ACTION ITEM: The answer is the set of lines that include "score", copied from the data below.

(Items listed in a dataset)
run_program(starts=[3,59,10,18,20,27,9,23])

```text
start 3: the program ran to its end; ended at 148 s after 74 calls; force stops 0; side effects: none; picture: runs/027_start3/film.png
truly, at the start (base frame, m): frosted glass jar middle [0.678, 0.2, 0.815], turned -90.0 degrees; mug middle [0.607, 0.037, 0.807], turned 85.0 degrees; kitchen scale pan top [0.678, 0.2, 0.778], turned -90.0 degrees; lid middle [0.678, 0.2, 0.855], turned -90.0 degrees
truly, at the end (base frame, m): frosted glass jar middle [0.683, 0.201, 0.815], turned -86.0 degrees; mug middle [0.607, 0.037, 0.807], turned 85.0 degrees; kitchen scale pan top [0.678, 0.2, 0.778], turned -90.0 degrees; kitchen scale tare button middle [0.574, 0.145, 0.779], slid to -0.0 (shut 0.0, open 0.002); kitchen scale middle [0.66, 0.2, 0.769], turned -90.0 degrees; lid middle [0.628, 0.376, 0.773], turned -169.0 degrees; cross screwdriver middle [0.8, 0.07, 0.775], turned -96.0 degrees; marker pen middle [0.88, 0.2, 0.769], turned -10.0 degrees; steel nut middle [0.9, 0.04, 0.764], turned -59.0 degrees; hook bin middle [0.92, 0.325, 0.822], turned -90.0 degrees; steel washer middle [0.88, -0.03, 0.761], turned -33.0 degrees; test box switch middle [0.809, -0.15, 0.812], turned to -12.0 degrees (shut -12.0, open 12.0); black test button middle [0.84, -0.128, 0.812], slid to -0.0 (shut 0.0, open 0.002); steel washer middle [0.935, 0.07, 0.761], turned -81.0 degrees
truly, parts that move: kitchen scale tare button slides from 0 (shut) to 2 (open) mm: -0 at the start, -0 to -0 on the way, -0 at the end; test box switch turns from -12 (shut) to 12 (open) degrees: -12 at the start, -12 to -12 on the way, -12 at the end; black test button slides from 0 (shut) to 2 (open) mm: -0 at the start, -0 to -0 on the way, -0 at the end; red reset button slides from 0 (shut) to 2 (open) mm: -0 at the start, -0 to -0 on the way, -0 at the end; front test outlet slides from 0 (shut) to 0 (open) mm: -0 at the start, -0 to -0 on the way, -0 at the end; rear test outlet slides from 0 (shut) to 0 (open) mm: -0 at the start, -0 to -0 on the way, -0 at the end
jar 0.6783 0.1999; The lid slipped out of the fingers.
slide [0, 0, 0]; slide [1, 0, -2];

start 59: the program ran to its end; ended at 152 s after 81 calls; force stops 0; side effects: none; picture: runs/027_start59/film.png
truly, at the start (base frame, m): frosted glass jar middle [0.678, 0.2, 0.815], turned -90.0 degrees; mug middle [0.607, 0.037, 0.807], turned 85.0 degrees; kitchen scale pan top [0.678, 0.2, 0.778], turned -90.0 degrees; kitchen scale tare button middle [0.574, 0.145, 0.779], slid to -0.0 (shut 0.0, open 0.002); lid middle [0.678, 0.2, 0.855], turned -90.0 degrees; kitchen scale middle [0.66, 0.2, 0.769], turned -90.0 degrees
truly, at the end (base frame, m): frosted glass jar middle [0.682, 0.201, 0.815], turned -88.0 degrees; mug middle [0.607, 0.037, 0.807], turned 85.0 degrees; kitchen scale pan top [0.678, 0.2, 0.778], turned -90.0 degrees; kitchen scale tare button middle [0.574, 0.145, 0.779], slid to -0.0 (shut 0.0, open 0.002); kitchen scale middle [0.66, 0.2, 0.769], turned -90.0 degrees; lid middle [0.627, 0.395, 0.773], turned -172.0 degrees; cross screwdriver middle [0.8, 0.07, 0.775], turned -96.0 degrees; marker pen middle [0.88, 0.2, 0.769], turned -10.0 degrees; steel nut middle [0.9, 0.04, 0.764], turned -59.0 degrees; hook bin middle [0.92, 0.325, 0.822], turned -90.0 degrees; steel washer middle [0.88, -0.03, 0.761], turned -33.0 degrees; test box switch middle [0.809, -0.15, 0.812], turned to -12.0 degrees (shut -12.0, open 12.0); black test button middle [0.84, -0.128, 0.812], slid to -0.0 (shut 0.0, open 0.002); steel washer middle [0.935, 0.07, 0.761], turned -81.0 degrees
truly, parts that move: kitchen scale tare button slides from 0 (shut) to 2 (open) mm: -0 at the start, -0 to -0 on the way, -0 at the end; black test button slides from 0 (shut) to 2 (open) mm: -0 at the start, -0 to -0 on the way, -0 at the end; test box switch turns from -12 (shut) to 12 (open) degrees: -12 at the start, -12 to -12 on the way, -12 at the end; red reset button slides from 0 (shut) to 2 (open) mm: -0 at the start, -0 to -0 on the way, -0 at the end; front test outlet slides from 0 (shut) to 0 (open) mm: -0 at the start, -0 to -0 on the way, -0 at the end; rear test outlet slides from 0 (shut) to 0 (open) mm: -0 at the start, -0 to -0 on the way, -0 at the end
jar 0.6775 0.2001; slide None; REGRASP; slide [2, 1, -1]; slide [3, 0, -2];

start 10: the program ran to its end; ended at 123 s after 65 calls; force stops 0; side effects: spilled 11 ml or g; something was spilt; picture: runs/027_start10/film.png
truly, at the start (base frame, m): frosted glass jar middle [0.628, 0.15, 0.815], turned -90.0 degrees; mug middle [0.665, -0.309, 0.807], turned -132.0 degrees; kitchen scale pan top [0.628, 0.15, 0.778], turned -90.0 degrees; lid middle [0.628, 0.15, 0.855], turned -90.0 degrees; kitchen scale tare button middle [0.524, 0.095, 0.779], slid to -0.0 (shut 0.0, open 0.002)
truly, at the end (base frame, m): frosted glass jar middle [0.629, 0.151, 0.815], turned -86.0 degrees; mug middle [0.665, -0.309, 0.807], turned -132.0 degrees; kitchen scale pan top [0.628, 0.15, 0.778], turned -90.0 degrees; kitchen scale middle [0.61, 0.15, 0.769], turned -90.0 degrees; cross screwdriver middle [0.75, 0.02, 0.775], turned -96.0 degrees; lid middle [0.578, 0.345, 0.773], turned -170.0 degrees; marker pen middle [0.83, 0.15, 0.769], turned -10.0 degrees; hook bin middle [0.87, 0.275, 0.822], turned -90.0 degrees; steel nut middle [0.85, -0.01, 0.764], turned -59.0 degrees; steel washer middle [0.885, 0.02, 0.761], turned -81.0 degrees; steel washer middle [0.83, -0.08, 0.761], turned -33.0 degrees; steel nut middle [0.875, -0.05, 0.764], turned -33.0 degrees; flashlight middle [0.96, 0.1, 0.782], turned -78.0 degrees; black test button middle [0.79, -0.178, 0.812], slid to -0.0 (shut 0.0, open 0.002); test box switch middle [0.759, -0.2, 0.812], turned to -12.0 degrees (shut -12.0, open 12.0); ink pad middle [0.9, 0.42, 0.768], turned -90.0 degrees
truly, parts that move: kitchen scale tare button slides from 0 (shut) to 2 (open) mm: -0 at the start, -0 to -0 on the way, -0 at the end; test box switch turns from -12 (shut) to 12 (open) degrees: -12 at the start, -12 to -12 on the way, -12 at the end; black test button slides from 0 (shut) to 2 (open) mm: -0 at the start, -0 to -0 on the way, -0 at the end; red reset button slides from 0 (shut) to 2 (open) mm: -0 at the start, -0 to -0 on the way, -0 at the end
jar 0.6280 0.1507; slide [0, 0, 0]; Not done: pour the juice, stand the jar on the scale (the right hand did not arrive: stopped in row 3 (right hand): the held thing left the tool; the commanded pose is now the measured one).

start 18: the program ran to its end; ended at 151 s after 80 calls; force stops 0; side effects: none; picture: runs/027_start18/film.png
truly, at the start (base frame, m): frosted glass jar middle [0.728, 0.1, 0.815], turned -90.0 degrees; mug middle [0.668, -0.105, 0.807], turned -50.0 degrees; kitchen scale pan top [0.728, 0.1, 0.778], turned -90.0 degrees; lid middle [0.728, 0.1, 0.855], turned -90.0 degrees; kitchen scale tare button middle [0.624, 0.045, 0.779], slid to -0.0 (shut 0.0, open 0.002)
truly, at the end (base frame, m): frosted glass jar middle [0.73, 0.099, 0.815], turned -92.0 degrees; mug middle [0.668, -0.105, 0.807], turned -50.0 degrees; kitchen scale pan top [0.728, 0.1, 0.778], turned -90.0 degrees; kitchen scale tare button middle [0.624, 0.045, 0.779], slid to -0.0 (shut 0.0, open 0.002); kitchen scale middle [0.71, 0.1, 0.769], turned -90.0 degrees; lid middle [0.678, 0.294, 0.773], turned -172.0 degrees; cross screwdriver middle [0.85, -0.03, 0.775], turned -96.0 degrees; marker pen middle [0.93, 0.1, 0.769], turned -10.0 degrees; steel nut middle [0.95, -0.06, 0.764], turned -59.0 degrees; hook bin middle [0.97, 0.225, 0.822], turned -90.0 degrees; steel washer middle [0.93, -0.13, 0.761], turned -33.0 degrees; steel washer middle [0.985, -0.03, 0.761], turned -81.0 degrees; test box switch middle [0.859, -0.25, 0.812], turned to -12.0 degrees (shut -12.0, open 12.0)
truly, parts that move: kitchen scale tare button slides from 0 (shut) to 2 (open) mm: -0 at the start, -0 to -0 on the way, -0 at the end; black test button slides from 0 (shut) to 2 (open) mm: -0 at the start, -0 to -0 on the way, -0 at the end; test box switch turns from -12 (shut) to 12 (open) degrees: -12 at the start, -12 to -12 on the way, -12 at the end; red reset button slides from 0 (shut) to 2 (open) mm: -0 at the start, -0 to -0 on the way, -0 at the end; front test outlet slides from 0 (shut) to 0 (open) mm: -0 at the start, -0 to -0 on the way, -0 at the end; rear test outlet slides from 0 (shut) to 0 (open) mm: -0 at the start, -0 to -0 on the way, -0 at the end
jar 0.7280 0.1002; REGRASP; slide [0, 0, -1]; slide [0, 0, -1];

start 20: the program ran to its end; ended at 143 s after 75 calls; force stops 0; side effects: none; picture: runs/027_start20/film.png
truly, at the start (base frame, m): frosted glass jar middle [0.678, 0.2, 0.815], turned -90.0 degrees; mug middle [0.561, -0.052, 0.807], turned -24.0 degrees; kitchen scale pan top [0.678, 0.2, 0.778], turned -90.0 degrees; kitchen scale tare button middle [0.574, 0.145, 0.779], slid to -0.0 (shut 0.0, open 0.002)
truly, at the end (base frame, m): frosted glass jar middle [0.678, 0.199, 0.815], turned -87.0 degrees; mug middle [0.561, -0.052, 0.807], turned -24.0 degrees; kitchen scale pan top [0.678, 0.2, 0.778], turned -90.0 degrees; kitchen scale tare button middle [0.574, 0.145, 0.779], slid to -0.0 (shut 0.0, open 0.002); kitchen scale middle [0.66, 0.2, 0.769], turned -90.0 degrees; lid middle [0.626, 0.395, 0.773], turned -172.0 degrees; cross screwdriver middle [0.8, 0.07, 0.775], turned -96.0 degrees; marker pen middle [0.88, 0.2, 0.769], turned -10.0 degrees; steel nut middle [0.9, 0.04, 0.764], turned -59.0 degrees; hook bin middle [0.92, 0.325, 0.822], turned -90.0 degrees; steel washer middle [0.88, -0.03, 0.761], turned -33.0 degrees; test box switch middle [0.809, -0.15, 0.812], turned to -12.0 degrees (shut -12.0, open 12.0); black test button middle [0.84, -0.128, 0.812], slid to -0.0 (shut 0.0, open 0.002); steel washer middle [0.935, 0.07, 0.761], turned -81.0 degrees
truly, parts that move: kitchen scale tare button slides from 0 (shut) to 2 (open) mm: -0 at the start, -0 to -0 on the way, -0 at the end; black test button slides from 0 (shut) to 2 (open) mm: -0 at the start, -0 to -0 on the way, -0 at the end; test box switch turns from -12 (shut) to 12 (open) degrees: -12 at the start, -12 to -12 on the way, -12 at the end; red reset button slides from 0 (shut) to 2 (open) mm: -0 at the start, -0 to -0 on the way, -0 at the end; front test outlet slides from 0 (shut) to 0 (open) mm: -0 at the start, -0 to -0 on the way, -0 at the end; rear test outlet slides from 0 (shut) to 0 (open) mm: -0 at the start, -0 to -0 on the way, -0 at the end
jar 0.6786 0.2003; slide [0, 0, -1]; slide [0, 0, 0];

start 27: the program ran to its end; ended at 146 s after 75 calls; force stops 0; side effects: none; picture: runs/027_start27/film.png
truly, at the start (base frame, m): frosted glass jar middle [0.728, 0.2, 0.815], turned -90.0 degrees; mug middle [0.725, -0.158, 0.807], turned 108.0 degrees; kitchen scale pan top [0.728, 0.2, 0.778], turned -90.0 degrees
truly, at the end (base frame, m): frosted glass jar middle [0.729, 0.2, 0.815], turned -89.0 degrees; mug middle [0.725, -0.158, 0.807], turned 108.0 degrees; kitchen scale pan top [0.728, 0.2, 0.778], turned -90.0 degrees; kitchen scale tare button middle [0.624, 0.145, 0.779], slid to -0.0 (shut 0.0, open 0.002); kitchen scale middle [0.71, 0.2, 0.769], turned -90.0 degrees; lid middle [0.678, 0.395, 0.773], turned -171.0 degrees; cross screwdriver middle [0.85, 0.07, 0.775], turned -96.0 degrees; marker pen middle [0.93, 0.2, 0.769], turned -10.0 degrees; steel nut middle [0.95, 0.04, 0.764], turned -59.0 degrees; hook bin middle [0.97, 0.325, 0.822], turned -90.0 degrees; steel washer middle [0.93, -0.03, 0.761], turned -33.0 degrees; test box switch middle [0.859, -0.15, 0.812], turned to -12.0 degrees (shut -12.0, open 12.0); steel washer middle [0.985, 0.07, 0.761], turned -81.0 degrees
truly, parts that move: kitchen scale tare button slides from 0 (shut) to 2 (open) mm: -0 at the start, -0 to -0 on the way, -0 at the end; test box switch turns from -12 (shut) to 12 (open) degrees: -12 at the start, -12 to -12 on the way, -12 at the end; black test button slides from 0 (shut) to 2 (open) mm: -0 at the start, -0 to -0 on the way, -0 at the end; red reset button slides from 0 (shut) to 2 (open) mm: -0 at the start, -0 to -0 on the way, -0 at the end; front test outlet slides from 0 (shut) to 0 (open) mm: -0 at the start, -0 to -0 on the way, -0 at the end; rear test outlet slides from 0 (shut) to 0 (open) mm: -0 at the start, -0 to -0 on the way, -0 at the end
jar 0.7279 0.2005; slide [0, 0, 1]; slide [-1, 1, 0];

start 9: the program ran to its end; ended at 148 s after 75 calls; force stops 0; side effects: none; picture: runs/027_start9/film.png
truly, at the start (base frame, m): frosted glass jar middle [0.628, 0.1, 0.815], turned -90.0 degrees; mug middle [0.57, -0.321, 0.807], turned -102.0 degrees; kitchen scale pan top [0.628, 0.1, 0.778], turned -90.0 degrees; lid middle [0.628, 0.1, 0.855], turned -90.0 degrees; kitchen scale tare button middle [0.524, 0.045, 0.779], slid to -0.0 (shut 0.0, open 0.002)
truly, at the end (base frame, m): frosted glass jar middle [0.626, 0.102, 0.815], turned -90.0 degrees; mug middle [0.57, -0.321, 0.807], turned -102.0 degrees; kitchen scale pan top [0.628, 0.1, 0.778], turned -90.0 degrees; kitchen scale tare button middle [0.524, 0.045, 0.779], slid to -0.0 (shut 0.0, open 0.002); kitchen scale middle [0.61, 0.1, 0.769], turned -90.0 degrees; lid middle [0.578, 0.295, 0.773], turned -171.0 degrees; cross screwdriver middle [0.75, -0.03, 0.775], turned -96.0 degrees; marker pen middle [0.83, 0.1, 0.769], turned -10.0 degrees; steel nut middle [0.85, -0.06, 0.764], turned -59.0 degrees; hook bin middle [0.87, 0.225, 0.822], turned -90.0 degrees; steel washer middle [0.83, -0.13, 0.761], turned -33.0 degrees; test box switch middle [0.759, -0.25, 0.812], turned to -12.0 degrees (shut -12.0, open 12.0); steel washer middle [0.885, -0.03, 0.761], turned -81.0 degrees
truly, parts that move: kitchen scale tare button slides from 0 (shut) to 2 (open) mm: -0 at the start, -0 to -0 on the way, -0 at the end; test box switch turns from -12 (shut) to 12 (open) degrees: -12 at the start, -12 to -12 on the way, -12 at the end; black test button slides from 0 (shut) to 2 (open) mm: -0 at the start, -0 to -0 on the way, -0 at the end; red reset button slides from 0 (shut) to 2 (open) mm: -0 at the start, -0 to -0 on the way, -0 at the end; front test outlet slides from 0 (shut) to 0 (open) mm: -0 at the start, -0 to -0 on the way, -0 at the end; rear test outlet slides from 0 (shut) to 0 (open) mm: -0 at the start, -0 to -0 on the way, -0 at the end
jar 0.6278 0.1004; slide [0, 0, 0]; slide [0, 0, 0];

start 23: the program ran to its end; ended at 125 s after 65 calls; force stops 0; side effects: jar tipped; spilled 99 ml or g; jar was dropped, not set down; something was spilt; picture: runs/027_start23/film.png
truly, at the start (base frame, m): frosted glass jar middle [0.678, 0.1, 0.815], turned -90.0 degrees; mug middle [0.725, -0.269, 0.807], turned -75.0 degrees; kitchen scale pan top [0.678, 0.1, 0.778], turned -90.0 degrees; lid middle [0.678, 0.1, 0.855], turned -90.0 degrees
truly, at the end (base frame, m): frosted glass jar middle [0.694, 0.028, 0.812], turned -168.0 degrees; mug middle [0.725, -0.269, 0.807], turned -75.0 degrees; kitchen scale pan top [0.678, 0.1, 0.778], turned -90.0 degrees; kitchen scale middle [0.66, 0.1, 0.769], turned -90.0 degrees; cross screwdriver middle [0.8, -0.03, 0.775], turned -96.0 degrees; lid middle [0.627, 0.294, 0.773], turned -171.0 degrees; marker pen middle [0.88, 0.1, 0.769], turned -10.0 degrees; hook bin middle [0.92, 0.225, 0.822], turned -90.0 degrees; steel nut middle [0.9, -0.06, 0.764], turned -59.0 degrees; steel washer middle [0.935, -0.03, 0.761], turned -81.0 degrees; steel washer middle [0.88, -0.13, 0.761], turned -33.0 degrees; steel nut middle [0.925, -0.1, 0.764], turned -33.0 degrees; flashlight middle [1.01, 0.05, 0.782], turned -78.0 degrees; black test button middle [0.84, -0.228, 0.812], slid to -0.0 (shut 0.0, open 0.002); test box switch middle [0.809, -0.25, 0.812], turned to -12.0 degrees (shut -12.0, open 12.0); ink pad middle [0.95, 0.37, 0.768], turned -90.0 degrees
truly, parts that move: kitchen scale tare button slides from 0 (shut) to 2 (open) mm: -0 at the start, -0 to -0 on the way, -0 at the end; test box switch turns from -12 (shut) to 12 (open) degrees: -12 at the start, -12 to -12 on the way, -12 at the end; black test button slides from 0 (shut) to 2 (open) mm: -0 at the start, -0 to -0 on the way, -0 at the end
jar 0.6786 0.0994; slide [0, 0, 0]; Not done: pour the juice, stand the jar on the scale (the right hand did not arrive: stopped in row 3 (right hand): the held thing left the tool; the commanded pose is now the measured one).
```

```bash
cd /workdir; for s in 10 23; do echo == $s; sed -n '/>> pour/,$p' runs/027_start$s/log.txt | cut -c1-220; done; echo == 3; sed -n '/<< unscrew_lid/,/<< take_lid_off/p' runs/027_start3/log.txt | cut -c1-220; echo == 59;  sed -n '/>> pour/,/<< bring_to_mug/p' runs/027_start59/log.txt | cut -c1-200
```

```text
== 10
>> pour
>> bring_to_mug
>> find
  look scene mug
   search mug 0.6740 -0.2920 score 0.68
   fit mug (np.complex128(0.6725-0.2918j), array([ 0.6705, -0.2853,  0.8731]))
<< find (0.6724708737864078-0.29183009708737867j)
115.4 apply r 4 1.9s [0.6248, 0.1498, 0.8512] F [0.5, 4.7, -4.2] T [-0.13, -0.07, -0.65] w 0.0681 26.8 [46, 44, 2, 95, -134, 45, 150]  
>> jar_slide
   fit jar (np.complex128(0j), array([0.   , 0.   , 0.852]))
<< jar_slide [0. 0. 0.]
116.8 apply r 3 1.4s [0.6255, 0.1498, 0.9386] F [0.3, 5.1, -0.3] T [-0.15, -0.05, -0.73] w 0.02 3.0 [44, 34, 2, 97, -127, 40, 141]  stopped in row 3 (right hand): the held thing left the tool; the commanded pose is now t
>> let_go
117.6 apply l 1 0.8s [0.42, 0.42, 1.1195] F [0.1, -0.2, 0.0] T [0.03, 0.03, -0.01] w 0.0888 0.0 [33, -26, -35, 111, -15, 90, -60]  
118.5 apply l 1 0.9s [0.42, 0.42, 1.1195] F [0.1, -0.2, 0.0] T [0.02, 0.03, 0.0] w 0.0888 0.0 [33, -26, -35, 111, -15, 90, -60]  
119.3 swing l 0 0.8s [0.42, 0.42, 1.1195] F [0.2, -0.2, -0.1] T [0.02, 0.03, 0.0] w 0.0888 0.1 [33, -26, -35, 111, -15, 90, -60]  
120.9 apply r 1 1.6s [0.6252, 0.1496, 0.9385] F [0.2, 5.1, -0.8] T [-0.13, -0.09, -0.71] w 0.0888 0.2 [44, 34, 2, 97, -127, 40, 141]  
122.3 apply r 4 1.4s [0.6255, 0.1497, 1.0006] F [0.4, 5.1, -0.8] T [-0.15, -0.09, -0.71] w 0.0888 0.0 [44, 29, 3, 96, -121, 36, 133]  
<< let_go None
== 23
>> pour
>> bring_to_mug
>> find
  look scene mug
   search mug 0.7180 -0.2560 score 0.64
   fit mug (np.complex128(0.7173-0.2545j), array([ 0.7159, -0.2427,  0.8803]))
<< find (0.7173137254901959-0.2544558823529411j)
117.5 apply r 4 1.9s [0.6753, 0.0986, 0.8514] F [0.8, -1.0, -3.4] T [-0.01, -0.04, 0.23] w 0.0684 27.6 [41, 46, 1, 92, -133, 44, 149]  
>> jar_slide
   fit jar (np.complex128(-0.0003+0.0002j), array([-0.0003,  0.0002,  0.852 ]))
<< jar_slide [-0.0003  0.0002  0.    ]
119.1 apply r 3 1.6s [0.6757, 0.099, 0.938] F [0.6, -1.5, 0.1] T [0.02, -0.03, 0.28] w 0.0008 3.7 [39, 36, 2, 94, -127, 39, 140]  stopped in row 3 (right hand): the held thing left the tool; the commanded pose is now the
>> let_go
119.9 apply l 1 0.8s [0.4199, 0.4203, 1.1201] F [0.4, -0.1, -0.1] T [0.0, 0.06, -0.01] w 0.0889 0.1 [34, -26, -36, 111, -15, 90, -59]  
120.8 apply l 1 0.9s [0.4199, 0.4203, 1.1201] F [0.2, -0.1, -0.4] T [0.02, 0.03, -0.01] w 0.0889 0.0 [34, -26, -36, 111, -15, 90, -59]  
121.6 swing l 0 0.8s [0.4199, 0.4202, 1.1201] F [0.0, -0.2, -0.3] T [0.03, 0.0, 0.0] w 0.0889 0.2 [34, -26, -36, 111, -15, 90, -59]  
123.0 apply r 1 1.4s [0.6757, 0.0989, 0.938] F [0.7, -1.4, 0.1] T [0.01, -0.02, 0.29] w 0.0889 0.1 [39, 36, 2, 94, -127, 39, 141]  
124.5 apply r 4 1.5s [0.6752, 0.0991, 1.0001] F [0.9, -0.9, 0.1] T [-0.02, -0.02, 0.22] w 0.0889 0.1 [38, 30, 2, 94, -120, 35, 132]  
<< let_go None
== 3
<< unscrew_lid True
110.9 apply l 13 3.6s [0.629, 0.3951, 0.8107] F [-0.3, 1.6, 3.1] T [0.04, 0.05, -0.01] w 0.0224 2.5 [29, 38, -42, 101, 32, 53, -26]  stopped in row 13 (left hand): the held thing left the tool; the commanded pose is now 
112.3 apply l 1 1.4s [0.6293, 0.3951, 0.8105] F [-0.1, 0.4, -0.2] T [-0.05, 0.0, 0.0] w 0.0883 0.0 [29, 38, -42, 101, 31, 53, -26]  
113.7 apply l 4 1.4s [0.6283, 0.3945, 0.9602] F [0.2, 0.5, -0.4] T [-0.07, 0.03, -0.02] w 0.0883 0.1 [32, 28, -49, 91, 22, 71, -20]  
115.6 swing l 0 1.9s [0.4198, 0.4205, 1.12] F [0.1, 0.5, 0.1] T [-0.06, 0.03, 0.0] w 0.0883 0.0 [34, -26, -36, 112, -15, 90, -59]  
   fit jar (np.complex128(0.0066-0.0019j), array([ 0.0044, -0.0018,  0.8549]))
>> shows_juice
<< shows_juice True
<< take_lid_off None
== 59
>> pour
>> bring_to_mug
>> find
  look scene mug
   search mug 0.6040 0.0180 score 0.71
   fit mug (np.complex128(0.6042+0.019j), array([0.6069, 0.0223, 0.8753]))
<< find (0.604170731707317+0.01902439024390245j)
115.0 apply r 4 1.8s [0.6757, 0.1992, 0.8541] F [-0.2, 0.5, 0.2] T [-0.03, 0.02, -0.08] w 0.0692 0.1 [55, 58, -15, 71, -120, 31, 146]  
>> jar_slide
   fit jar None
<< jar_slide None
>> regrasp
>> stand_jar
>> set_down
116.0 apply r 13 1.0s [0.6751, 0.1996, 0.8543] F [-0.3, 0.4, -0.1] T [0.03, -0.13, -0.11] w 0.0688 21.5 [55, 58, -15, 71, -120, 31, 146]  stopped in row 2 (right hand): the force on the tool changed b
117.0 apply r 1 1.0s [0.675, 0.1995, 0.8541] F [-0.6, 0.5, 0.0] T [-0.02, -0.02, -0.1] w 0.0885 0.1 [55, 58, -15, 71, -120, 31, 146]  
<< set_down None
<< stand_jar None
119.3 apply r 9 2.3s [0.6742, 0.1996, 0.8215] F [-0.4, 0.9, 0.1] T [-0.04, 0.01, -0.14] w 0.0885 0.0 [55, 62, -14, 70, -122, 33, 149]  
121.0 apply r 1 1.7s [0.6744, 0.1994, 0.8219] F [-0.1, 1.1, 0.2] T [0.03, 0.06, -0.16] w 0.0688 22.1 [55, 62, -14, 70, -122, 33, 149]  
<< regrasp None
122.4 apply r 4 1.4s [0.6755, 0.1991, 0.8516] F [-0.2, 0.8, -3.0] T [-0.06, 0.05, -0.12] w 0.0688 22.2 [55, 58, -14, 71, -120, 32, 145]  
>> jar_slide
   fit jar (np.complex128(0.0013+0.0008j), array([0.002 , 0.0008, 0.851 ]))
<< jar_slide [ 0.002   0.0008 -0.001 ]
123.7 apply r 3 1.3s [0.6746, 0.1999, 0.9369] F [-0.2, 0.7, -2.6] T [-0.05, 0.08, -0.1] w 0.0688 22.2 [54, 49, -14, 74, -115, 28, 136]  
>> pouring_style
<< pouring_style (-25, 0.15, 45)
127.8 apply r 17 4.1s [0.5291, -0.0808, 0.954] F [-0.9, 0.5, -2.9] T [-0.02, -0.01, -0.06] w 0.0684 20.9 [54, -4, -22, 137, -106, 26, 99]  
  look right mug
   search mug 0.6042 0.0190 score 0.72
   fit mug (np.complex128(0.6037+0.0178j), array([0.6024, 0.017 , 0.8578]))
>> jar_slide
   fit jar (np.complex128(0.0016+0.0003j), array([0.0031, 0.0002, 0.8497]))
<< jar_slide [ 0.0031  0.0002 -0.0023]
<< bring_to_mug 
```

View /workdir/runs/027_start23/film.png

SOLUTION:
   search mug 0.6740 -0.2920 score 0.68
   search mug 0.7180 -0.2560 score 0.64
   search mug 0.6040 0.0180 score 0.71
   search mug 0.6042 0.0190 score 0.72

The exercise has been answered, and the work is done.